Reading & Composition

Reading & Composition

The Time(s) of the Post-Colonial
Course Number: 
R1B.007
Course Catalog Number: 
21478
Course Type or Level: 
Instructor: 
Caitlin Scholl, Saniya Taher
Days: 
MWF
Time: 
2-3
Semester: 
Location: 
B1 Hearst Annex

In the mid-20th century, national liberation movements and indigenous wars of independence reconfigured the world as European colonial regimes crumbled and new nation-states emerged throughout the globe. And yet the racial capitalism that coloniality inaugurated continued unabated. In this course we will focus our attention on the “post-colonial,” a critical term that arose in the wake of these events and that is still used to define our current moment. As a concept, the post-colonial implies the establishment of a new historical order in the wake of occupation, even as the term preserves this colonial past as the defining feature of all that follows. In other words, the “post-” signifies not only an aftermath, but also a (quite literal) attachment to what came before, suggesting colonialism’s continuation and persistence in the present. In the lingering shadow of the colonial, what happens to imagination, to politics, to community—to life itself? What effect does this temporal rupture-that-is-not-a-rupture have on our understanding of history and sense of the future?

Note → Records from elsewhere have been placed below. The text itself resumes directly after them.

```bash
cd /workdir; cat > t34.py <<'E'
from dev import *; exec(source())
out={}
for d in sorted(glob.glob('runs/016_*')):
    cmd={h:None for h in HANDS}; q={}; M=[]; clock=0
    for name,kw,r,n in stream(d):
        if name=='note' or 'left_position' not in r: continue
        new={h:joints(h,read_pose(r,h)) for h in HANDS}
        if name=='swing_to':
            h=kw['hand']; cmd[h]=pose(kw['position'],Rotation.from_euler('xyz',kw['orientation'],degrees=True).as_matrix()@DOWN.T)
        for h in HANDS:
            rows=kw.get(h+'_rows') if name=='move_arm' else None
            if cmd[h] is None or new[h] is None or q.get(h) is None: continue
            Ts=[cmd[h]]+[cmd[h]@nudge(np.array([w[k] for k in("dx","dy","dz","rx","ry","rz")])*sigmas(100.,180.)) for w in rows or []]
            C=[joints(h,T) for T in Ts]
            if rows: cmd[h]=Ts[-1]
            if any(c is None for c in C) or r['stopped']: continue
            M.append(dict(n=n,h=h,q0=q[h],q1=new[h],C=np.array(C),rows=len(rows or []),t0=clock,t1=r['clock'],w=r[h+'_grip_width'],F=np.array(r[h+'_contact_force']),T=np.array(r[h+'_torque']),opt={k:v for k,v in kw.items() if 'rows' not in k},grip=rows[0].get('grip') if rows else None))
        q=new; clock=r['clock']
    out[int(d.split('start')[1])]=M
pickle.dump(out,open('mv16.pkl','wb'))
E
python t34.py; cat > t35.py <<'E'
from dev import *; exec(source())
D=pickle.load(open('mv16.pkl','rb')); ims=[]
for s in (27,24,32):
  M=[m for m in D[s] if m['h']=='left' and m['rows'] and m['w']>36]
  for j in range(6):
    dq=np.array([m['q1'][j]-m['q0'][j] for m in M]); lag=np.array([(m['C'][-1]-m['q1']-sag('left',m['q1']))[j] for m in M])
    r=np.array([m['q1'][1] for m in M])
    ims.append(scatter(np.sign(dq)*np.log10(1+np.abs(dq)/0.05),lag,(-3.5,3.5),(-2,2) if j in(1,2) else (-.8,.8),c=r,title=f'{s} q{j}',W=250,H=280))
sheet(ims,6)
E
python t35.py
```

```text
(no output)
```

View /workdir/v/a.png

In order to grapple with this question, we will focus primarily on 20th-century films and literature from Africa and the Middle East, as well as work from black and indigenous writers and filmmakers in the US. We will also consider how these ideas about violence and justice, memory and memorialization, exhaustion and resistance manifest in our current times(s): in the so-called migrant crisis; in the waves of anti-government uprisings across North Africa and the Middle East since 2010; in the global “statue wars”; and in the Afrofuturism-mania inspired by Black Panther.

This course is designed to help students develop critical thinking, writing, and oral expressions skills that will be applicable in your many fields of study. Through the drafting and revision of several essays of increasing length, you will learn how to develop cogent analytical arguments and how to research and incorporate scholarly materials in the development of these arguments, while shorter informal writing assignments will help you think through the course material and prepare for class discussion. As this is a discussion-based course, we will place a strong emphasis on active student participation in class.

Possible films include:

Gillo Pontecorvo, The Battle of Algiers (1966)

Ousmane Sembène, Black Girl (1966)

Assia Djebar, Zerda and the Songs of Forgetting (1982)

Julie Dash, Daughters of the Dust (1991)

Ziad Kalthoum, Taste of Cement (2016)

Ryan Coogler, Black Panther (2018)

Possible literary texts include:

Kateb Yacine, Nedjma (1956)

Emile Habibi, The Pessoptimist (1974)

Leslie Marmon Silko, Ceremony (1977)

Ama Ata Aidoo, Our Sister Killjoy (1977)

 

A reader will include short literary and critical selections from Olaudah Equiano, Octavia Butler, Hassan Blasim, James Baldwin, Arwa Salih, Frantz Fanon, AiméCésaire, Karl Marx, Binyavanga Wainaina, Sylvia Wynter, James C. Scott, and Ngugi wa Thiong’o, among others.